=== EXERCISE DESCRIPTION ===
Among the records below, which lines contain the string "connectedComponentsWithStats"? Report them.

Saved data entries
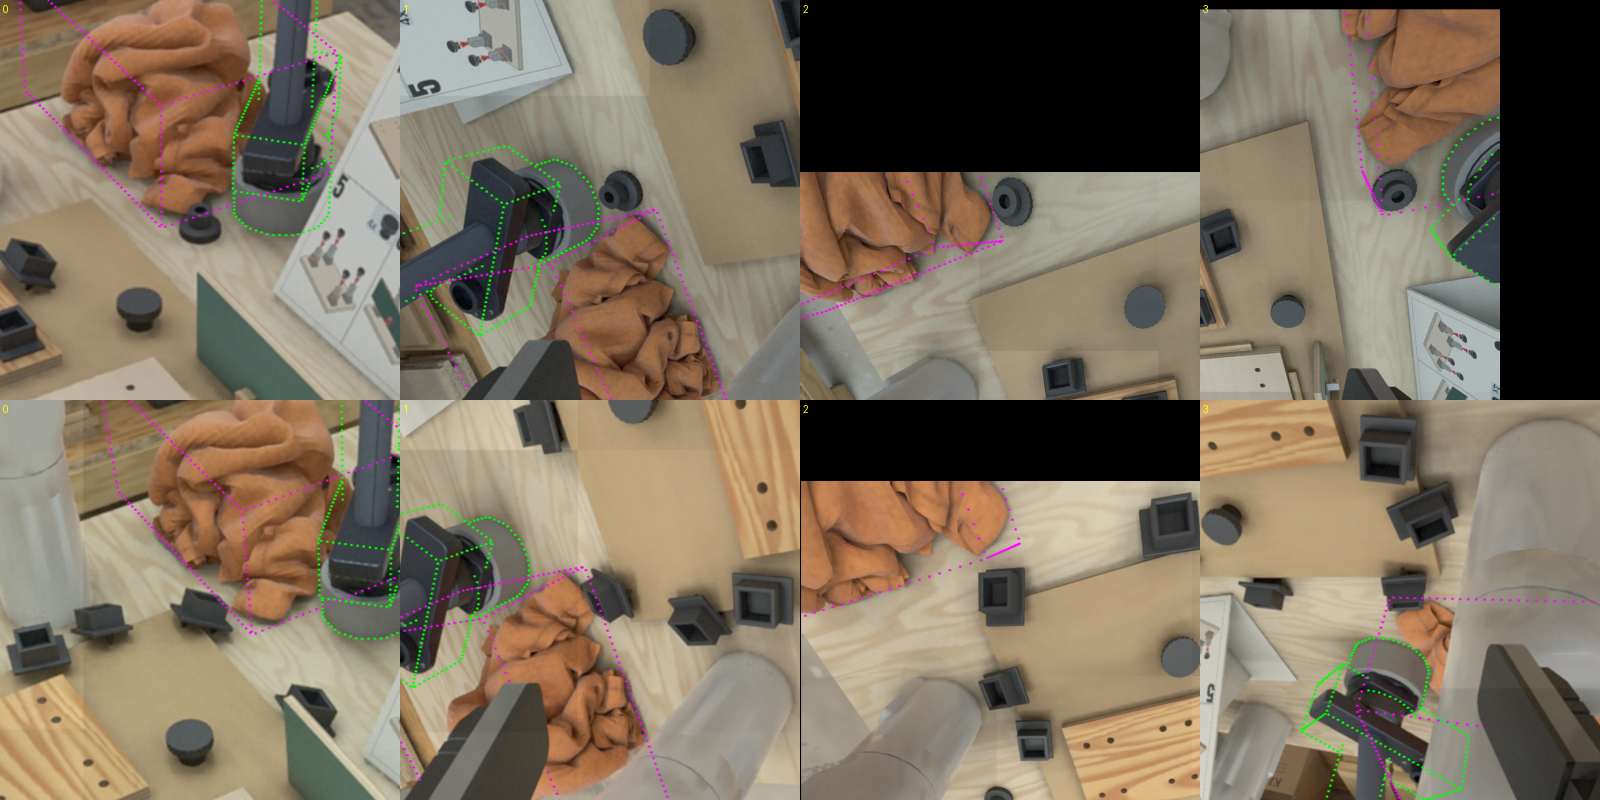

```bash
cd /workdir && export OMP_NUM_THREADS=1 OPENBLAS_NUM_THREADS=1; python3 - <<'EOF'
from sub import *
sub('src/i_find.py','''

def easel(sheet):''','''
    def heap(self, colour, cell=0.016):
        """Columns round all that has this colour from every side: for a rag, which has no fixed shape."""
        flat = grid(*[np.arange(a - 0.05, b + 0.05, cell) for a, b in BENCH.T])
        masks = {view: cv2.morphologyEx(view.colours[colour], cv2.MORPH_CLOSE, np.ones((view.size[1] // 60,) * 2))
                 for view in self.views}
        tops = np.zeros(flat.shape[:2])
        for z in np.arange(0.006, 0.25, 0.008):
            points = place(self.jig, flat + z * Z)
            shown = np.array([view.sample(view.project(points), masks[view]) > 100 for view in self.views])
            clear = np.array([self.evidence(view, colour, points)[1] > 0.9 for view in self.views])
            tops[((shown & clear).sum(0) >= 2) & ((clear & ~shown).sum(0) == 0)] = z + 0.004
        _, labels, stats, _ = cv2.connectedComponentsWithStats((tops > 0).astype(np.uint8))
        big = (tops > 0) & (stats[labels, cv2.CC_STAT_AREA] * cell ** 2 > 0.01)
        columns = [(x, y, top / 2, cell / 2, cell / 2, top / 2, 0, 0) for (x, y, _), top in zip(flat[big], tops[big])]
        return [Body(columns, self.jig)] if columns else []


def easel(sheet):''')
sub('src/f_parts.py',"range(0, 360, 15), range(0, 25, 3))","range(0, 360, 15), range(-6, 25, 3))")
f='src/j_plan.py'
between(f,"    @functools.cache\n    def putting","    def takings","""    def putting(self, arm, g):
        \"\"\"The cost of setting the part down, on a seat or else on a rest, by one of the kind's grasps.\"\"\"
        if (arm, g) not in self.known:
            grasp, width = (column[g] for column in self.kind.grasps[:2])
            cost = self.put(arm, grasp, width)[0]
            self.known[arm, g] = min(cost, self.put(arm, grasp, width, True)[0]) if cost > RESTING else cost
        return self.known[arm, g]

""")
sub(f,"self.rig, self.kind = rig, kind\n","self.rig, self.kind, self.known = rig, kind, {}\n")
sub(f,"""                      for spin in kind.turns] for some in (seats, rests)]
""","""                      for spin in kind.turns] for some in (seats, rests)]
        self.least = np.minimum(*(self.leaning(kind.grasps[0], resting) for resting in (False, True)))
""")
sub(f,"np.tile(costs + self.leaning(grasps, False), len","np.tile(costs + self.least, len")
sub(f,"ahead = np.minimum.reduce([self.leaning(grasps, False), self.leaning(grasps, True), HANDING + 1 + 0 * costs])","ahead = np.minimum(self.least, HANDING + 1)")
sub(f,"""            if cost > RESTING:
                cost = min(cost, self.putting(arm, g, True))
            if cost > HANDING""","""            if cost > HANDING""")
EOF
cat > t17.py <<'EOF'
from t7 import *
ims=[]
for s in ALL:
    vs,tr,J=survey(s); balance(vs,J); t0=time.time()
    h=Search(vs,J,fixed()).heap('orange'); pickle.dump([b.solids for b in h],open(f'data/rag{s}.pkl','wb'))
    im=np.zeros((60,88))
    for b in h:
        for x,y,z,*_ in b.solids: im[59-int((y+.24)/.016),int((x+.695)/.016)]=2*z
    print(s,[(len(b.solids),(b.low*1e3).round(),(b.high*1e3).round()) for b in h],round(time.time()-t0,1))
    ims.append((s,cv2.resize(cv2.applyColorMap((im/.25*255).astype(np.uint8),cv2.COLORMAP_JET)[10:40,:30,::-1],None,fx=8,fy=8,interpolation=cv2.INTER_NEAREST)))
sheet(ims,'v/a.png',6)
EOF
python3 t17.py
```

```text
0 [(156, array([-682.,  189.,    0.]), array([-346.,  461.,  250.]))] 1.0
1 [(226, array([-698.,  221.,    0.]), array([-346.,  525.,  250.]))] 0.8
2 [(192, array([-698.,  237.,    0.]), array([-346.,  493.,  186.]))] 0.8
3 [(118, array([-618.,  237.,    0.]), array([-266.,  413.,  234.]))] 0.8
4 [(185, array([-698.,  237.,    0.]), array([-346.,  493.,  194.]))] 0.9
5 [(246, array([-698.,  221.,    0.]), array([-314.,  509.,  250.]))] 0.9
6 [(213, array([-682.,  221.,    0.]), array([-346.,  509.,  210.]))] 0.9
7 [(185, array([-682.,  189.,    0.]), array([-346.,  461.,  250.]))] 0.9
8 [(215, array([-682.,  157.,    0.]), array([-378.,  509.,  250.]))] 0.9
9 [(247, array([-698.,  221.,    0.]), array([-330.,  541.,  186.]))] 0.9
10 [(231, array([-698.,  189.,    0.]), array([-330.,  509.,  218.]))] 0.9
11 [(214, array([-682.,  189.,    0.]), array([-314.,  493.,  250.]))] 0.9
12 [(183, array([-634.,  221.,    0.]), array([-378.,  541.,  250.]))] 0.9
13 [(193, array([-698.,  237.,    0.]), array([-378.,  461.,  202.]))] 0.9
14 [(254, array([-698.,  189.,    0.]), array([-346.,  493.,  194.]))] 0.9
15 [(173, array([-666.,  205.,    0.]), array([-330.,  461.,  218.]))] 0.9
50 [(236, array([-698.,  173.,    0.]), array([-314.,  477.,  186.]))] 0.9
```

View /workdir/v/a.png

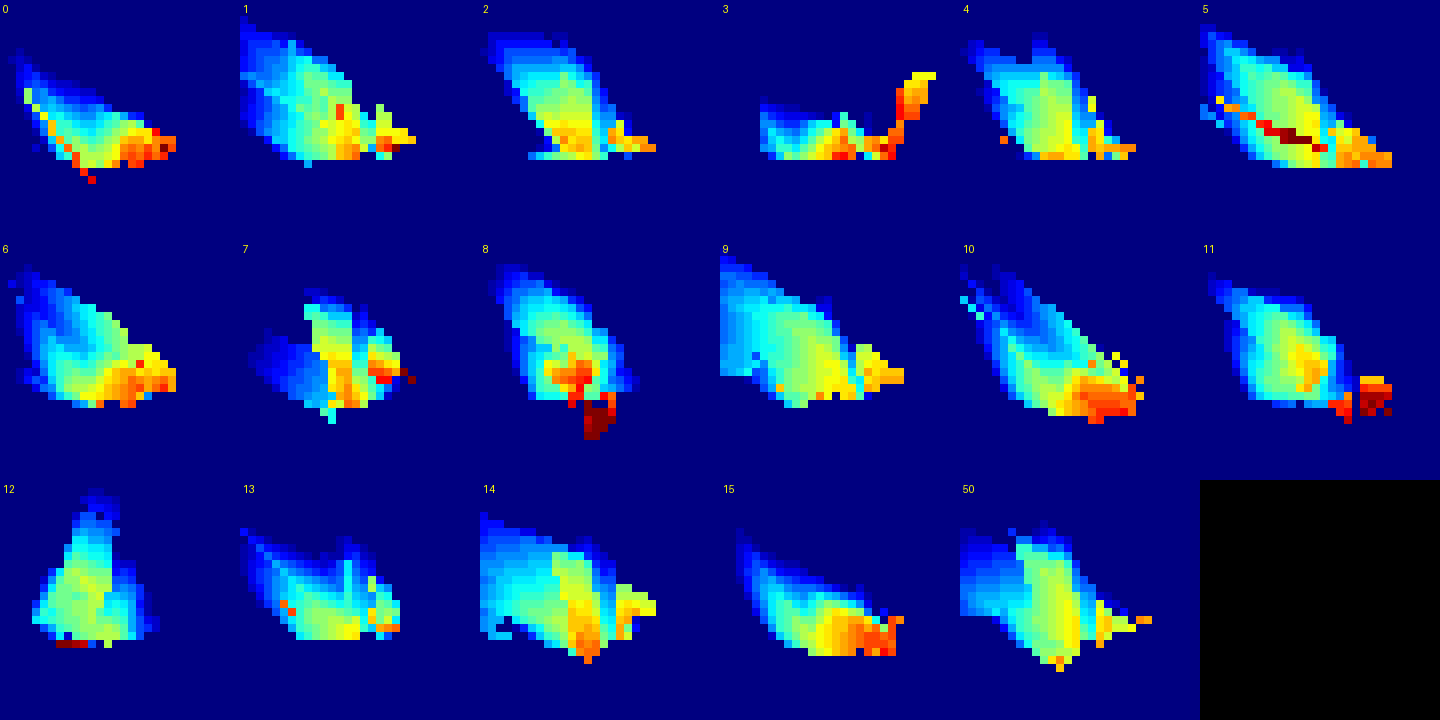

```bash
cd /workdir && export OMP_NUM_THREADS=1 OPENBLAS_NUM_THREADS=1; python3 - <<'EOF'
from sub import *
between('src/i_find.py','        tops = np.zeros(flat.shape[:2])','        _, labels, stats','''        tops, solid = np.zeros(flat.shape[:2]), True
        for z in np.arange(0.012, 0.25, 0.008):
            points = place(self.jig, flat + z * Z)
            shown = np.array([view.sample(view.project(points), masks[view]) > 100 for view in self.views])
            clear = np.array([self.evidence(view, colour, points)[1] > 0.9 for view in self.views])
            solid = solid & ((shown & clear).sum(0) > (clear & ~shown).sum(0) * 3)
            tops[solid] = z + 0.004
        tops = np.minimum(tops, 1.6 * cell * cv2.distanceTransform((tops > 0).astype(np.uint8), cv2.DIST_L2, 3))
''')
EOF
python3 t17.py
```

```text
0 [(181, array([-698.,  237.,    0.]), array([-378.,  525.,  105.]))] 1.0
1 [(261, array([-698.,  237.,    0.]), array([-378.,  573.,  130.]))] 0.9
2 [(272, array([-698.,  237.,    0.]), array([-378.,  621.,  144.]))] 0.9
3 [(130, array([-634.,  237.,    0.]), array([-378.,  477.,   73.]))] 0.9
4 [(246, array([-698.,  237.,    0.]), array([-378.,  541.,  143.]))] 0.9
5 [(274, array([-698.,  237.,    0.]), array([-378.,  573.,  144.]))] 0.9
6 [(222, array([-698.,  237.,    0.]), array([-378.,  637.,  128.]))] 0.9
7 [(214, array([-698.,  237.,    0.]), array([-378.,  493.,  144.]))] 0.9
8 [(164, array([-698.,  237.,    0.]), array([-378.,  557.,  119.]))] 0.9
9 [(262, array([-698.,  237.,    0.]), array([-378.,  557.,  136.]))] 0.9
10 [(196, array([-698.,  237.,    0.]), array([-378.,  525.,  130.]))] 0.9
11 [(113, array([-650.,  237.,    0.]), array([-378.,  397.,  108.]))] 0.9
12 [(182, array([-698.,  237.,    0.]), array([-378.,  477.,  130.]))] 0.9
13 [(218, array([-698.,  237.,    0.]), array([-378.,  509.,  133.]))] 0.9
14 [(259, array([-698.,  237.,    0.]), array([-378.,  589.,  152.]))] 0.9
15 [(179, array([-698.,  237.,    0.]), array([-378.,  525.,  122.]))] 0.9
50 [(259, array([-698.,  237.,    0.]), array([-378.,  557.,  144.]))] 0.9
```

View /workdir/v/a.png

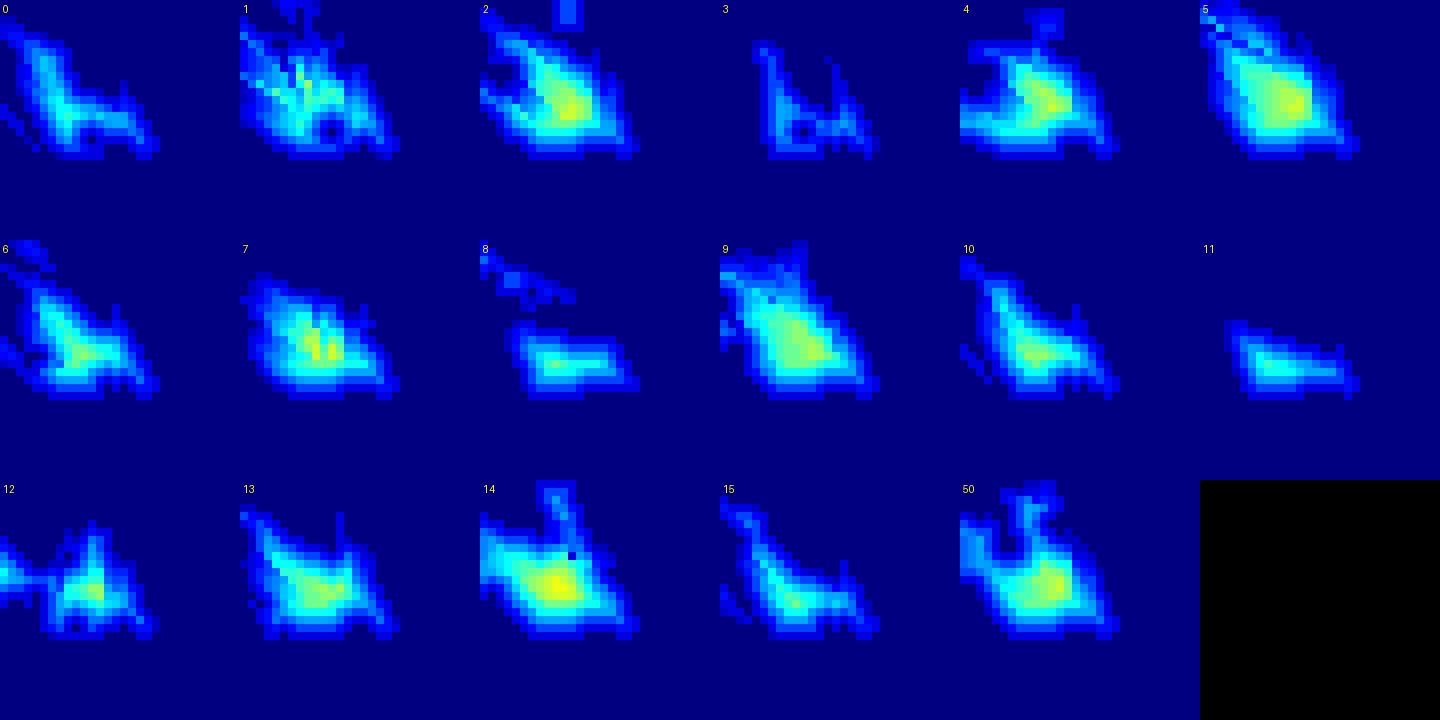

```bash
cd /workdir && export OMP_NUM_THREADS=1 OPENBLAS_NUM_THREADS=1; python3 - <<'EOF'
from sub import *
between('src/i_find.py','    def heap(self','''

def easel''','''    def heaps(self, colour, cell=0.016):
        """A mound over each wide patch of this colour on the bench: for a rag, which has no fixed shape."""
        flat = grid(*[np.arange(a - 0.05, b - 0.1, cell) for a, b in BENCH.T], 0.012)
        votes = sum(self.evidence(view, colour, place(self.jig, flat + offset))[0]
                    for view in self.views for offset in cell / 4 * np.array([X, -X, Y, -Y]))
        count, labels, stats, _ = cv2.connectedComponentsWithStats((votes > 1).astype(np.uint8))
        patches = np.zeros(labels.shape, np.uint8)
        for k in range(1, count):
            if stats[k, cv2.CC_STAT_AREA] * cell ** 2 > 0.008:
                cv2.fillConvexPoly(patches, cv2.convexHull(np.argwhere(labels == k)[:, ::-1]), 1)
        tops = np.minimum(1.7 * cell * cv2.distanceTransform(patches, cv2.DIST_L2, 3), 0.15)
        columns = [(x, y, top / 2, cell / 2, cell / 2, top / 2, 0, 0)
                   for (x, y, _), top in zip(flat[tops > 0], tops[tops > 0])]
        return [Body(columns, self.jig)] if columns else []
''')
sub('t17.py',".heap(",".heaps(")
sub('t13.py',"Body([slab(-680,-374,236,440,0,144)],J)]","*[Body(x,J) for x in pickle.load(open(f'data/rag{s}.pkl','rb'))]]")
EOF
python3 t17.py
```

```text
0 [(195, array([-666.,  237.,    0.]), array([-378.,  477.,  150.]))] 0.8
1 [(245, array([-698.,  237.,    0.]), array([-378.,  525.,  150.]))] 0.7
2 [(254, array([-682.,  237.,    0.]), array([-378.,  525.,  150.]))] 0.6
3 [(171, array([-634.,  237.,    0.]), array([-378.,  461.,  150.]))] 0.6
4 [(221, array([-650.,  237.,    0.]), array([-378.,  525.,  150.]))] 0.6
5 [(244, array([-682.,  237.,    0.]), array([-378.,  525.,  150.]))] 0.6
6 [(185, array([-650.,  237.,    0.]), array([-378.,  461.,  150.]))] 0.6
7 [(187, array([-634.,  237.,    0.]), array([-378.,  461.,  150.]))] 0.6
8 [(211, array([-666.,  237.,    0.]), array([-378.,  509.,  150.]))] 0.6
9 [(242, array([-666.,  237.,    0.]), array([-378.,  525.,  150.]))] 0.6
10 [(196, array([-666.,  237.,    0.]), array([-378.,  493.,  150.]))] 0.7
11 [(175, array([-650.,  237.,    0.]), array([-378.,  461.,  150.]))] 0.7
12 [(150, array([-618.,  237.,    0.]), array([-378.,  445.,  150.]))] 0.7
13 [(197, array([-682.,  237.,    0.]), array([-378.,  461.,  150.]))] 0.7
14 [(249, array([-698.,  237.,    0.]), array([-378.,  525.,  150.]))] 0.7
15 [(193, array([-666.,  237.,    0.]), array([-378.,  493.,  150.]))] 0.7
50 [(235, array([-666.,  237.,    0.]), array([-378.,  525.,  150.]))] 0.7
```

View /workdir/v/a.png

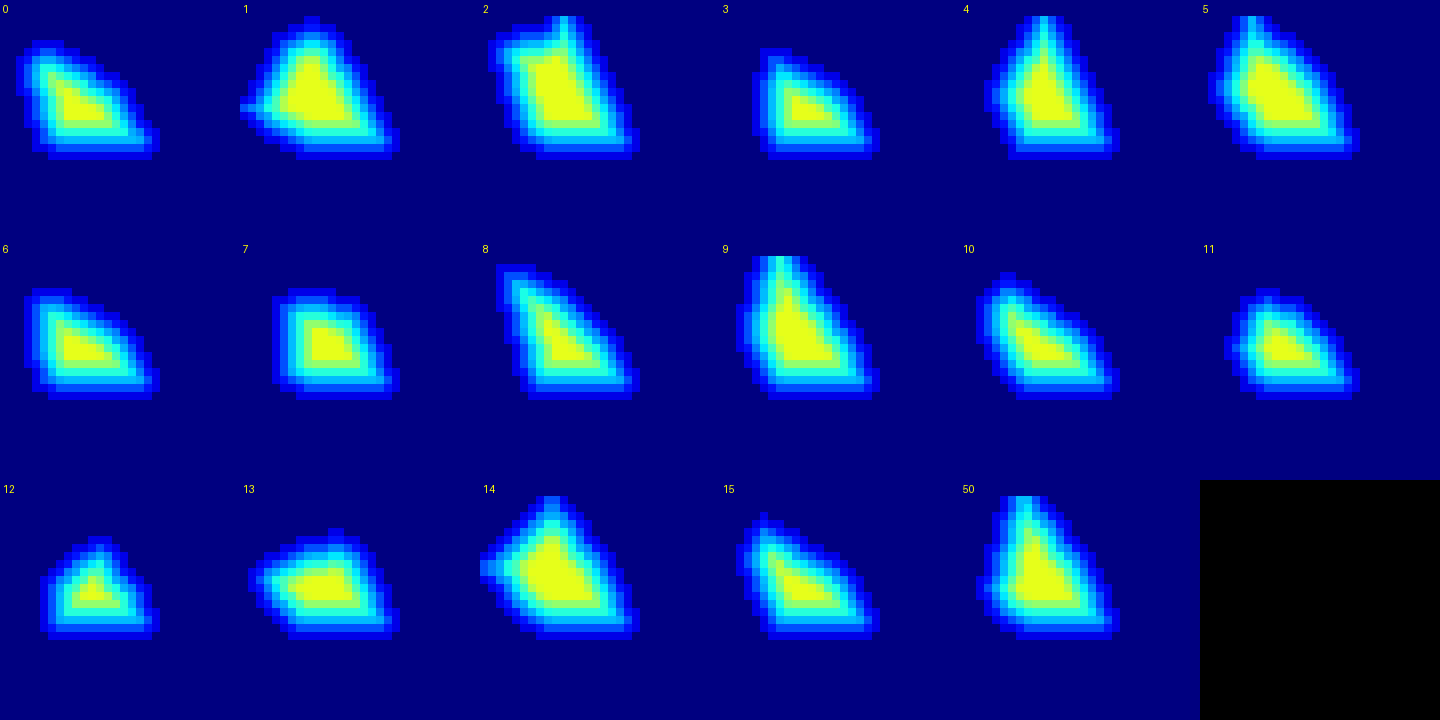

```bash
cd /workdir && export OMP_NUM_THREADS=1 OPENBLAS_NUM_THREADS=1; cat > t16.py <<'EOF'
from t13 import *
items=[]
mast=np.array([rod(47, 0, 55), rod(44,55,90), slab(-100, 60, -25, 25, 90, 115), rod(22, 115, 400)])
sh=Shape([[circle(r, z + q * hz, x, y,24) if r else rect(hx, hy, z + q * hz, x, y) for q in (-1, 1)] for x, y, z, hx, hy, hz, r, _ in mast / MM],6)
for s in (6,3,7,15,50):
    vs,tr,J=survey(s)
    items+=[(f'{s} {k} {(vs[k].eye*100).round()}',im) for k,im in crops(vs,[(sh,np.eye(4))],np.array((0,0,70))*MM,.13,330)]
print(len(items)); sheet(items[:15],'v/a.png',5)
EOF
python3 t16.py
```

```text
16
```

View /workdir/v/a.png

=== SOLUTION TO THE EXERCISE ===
        _, labels, stats, _ = cv2.connectedComponentsWithStats((tops > 0).astype(np.uint8))
        count, labels, stats, _ = cv2.connectedComponentsWithStats((votes > 1).astype(np.uint8))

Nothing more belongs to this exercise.